When I partially recovered my senses, and roused from the swoon of a
half-drowned man, I found myself wet, stiff, and almost frozen, lying on
the iceberg. But there was no sign of my father or of our little fishing
sloop. The monster berg had recovered itself, and, with its new balance,
lifted its head perhaps fifty feet above the waves. The top of this
island of ice was a plateau perhaps half an acre in extent.

I loved my father well, and was grief-stricken at the awfulness of his
death. I railed at fate, that I, too, had not been permitted to sleep
with him in the depths of the ocean. Finally, I climbed to my feet and
looked about me. The purple-domed sky above, the shoreless green ocean
beneath, and only an occasional iceberg discernible! My heart sank in
hopeless despair. I cautiously picked my way across the berg toward the
other side, hoping that our fishing craft had righted itself.

Dared I think it possible that my father still lived? It was but a ray
of hope that flamed up in my heart. But the anticipation warmed my blood
in my veins and started it rushing like some rare stimulant through
every fiber of my body.

I crept close to the precipitous side of the iceberg, and peered far
down, hoping, still hoping. Then I made a circle of the berg, scanning
every foot of the way, and thus I kept going around and around. One part
of my brain was certainly becoming maniacal, while the other part, I
believe, and do to this day, was perfectly rational.

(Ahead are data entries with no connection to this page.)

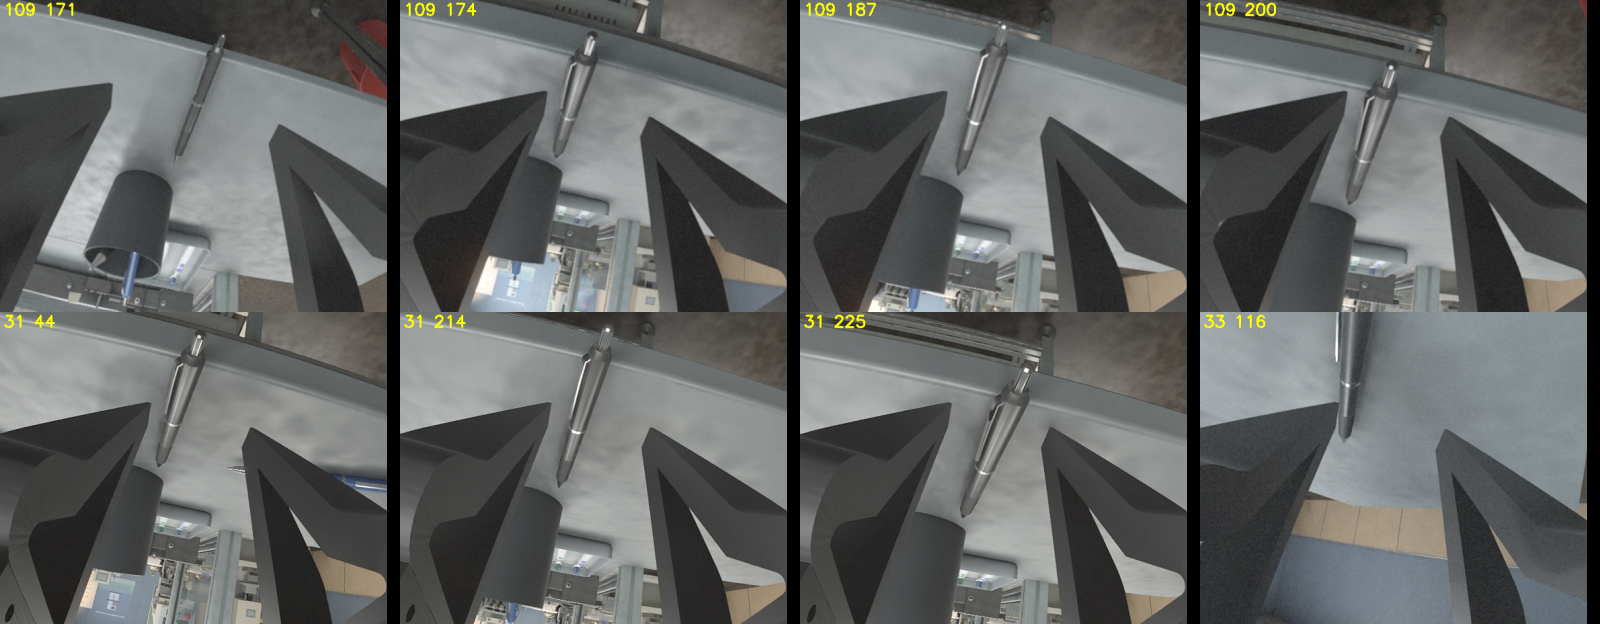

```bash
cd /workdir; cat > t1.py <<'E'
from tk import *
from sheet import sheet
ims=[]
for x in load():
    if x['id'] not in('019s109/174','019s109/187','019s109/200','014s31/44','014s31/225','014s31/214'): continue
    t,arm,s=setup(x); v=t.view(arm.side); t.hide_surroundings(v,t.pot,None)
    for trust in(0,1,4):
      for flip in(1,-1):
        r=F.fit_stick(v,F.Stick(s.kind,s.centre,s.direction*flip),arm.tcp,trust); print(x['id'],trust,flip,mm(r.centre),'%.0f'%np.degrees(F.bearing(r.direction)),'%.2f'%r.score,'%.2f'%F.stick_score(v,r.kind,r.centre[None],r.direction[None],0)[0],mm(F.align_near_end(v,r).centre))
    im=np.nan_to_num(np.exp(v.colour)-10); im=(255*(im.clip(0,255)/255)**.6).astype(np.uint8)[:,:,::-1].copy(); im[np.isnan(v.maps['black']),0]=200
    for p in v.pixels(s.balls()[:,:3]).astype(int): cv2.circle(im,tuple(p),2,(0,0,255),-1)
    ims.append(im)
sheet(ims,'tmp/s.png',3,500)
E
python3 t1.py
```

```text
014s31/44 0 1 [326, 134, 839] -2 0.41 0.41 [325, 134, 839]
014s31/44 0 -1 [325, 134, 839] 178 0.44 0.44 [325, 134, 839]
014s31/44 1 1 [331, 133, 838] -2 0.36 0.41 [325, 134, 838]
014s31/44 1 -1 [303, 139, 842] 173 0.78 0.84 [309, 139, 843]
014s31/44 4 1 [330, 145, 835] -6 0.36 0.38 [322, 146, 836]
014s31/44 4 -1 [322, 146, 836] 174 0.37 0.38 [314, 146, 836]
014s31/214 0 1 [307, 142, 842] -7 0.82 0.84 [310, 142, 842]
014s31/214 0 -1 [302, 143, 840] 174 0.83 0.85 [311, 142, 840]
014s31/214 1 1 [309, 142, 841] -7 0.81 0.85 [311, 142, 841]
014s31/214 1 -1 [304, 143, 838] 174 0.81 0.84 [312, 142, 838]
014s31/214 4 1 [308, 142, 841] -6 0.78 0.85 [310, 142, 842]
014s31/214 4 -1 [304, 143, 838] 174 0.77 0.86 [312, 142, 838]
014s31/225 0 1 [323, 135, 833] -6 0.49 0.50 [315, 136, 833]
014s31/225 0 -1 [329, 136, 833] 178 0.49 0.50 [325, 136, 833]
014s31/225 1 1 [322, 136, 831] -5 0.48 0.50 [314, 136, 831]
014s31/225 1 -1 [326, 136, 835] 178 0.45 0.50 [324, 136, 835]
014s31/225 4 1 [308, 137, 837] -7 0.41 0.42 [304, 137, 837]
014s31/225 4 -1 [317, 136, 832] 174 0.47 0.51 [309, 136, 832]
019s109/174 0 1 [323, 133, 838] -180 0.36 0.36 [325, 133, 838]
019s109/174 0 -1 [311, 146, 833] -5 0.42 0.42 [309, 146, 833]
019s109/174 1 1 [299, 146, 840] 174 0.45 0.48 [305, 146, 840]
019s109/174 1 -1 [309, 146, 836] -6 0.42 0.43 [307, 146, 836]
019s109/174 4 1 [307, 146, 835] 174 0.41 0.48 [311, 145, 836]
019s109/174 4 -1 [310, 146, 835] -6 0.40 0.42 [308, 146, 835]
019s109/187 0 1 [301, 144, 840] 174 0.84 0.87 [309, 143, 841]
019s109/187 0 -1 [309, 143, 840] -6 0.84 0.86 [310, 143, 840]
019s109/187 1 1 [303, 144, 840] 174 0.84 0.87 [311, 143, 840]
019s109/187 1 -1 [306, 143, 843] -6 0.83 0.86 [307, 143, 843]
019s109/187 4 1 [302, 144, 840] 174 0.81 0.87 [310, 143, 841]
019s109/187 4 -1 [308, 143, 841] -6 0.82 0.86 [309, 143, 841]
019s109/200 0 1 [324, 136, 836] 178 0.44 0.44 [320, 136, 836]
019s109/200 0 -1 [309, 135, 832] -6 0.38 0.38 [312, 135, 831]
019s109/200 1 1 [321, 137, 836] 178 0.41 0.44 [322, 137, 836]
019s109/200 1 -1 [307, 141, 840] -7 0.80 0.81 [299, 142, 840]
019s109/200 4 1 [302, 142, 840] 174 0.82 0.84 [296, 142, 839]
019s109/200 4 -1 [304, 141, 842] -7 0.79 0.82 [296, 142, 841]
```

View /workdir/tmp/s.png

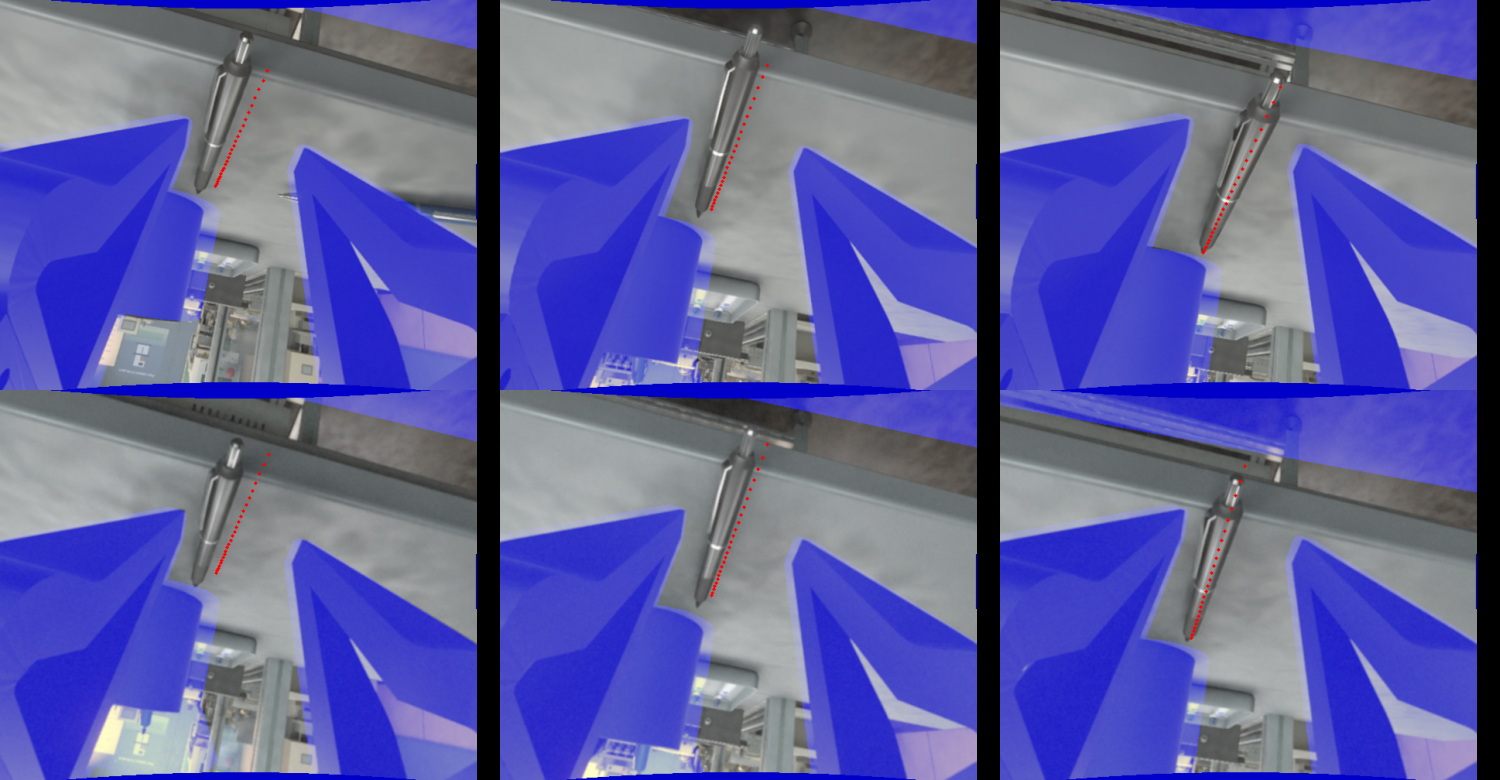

I was conscious of having made the circuit a dozen times, and while one
part of my intelligence knew, in all reason, there was not a vestige of
hope, yet some strange fascinating aberration bewitched and compelled
me still to beguile myself with expectation. The other part of my brain
seemed to tell me that while there was no possibility of my father being
alive, yet, if I quit making the circuitous pilgrimage, if I paused for
a single moment, it would be acknowledgment of defeat, and, should I do
this, I felt that I should go mad. Thus, hour after hour I walked
around and around, afraid to stop and rest, yet physically powerless
to continue much longer. Oh! horror of horrors! to be cast away in this
wide expanse of waters without food or drink, and only a treacherous
iceberg for an abiding place. My heart sank within me, and all semblance
of hope was fading into black despair.

Then the hand of the Deliverer was extended, and the death-like
stillness of a solitude rapidly becoming unbearable was suddenly broken
by the firing of a signal-gun. I looked up in startled amazement, when,
I saw, less than a half-mile away, a whaling-vessel bearing down toward
me with her sail full set.

Evidently my continued activity on the iceberg had attracted their
attention. On drawing near, they put out a boat, and, descending
cautiously to the water's edge, I was rescued, and a little later lifted
on board the whaling-ship.

I found it was a Scotch whaler, "The Arlington." She had cleared from
Dundee in September, and started immediately for the Antarctic, in
search of whales. The captain, Angus MacPherson, seemed kindly disposed,
but in matters of discipline, as I soon learned, possessed of an iron
will. When I attempted to tell him that I had come from the "inside" of
the earth, the captain and mate looked at each other, shook their heads,
and insisted on my being put in a bunk under strict surveillance of the
ship's physician.

I was very weak for want of food, and had not slept for many hours.
However, after a few days' rest, I got up one morning and dressed myself
without asking permission of the physician or anyone else, and told them
that I was as sane as anyone.

The captain sent for me and again questioned me concerning where I
had come from, and how I came to be alone on an iceberg in the far off
Antarctic Ocean. I replied that I had just come from the "inside" of the
earth, and proceeded to tell him how my father and myself had gone in
by way of Spitzbergen, and come out by way of the South Pole country,
whereupon I was put in irons. I afterward heard the captain tell the
mate that I was as crazy as a March hare, and that I must remain in
confinement until I was rational enough to give a truthful account of
myself.

Finally, after much pleading and many promises, I was released from
irons. I then and there decided to invent some story that would satisfy
the captain, and never again refer to my trip to the land of "The Smoky
God," at least until I was safe among friends.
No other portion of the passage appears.